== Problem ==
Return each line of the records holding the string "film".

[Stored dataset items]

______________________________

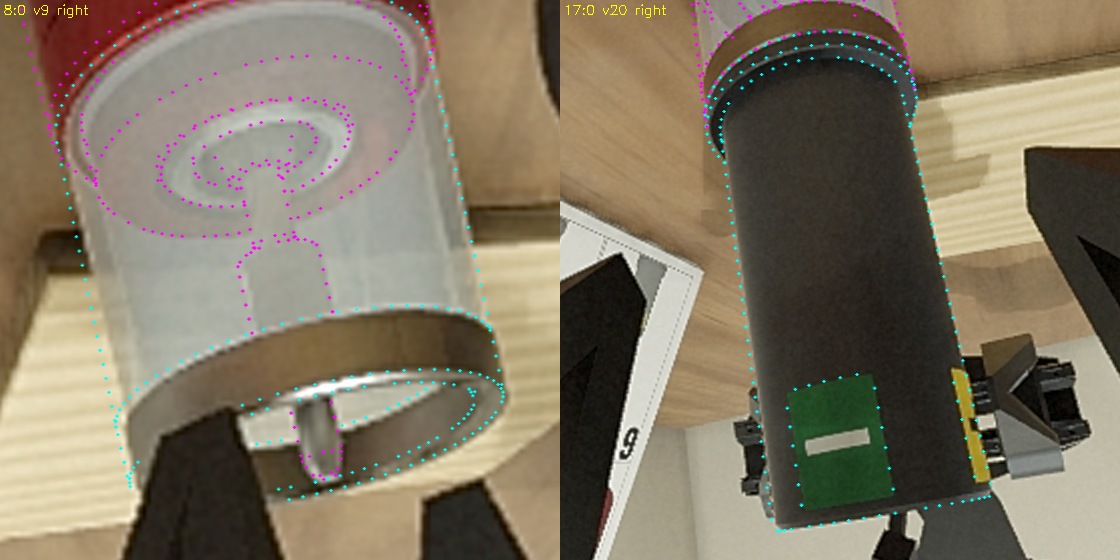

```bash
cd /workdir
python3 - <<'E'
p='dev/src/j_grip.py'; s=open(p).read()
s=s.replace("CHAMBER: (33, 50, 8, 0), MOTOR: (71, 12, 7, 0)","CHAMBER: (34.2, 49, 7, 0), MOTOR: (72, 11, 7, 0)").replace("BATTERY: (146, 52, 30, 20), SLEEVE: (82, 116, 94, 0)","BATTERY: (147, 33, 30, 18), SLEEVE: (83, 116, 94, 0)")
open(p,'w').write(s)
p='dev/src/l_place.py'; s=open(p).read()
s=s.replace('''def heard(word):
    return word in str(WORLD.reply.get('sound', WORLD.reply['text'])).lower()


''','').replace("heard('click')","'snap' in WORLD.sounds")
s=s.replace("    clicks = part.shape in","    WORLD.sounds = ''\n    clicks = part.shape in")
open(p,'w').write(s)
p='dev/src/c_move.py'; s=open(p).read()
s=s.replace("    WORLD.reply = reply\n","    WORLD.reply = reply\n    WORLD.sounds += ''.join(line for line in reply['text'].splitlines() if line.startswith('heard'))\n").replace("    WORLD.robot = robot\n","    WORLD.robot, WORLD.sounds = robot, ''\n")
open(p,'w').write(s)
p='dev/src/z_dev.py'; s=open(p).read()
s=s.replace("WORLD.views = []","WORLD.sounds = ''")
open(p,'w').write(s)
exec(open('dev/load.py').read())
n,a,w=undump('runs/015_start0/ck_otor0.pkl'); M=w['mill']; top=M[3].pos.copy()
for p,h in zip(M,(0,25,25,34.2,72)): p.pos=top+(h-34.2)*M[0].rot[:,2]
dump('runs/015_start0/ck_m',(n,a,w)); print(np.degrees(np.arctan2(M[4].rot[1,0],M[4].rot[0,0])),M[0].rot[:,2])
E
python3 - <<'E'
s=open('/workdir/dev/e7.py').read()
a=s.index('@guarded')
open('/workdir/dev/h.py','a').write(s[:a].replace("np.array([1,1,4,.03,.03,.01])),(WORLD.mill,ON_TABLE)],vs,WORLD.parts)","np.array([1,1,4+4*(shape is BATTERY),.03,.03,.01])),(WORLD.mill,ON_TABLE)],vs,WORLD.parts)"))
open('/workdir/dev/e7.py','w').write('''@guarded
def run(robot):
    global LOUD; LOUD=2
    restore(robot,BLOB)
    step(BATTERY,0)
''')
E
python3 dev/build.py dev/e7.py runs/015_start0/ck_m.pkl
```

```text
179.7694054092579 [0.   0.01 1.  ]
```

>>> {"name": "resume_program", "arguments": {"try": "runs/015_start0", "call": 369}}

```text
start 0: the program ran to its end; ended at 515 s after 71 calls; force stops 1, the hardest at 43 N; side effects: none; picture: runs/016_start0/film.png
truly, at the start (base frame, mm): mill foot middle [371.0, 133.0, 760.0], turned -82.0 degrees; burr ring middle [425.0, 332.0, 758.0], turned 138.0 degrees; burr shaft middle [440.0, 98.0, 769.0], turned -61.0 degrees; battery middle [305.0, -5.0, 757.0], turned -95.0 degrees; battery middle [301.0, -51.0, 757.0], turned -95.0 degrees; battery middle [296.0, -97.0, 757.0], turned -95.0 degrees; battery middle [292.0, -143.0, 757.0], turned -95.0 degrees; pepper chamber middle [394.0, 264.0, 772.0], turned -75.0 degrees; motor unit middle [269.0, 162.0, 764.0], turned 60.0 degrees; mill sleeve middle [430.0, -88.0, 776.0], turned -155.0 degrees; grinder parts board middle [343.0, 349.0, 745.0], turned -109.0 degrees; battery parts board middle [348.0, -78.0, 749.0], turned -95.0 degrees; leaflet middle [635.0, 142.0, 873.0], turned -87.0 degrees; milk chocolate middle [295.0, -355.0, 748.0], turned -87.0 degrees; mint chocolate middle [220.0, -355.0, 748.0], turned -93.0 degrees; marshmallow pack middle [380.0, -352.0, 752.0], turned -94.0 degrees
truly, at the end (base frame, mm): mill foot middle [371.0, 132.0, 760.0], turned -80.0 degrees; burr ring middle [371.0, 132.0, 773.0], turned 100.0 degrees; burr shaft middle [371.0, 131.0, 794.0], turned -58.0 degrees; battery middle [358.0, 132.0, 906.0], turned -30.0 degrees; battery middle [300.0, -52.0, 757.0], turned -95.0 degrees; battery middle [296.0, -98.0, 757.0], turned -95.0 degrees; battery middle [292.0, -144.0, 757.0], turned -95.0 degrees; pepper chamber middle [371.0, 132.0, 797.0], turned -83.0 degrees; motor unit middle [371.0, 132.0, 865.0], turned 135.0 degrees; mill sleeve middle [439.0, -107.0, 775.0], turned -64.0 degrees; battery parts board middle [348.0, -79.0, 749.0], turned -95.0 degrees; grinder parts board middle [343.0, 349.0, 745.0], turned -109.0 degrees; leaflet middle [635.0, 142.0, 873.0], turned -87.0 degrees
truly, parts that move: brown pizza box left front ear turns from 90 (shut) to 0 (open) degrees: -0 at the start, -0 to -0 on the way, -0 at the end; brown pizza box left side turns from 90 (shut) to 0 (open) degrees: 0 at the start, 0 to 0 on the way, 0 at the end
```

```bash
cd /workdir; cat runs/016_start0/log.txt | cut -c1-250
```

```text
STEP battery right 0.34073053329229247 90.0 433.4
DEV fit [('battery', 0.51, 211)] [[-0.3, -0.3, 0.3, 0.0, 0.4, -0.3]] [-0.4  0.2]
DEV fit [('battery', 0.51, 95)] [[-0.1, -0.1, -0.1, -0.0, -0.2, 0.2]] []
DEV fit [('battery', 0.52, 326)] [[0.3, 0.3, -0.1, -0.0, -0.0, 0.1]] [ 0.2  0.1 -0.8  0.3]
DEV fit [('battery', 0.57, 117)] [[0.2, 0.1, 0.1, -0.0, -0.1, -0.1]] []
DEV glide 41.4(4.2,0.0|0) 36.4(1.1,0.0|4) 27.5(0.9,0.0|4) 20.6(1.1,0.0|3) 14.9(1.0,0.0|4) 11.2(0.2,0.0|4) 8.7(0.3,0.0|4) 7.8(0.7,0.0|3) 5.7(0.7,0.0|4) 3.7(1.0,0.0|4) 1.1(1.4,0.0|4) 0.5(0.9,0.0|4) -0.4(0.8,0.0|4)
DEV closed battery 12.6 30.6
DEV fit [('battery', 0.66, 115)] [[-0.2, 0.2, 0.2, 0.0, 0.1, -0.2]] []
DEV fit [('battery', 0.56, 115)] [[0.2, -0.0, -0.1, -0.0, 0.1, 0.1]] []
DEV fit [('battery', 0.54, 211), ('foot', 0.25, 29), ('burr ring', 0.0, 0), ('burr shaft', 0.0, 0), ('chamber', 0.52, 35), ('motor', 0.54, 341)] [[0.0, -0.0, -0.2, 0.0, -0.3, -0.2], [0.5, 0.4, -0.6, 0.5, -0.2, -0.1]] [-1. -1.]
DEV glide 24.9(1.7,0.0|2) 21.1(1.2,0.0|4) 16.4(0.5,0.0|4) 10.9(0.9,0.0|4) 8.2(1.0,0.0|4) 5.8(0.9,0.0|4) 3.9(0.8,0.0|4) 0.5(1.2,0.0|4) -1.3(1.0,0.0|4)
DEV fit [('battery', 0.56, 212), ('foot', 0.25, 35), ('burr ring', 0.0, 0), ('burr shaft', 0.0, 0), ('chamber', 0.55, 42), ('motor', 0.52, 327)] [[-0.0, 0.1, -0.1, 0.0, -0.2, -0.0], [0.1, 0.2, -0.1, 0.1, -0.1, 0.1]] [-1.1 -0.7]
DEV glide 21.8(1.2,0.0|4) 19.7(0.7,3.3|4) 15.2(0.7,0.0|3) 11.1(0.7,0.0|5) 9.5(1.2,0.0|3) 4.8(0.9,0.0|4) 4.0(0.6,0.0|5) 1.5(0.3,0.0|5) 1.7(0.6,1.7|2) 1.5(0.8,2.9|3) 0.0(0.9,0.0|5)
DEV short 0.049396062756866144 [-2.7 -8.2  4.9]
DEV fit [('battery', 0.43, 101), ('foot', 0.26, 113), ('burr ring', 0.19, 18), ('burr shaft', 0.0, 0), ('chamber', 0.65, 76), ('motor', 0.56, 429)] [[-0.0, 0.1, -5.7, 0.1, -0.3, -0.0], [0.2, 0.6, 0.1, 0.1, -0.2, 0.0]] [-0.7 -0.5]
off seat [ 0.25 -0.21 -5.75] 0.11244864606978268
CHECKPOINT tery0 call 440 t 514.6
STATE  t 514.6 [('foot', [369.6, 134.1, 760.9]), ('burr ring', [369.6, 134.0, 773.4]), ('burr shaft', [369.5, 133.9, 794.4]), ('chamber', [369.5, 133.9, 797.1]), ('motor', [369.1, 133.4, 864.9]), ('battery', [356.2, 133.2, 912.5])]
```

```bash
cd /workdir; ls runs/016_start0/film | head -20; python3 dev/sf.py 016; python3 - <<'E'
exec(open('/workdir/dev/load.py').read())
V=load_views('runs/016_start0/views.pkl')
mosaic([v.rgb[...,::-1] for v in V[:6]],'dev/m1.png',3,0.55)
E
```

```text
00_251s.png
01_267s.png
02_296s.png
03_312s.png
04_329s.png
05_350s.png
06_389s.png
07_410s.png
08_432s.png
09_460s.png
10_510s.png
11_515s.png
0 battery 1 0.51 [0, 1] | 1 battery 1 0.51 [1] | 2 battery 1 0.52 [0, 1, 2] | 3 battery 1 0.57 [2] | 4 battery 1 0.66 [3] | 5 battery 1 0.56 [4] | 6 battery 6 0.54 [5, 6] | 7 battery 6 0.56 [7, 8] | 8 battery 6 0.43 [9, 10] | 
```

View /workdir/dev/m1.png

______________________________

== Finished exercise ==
start 0: the program ran to its end; ended at 515 s after 71 calls; force stops 1, the hardest at 43 N; side effects: none; picture: runs/016_start0/film.png
cd /workdir; ls runs/016_start0/film | head -20; python3 dev/sf.py 016; python3 - <<'E'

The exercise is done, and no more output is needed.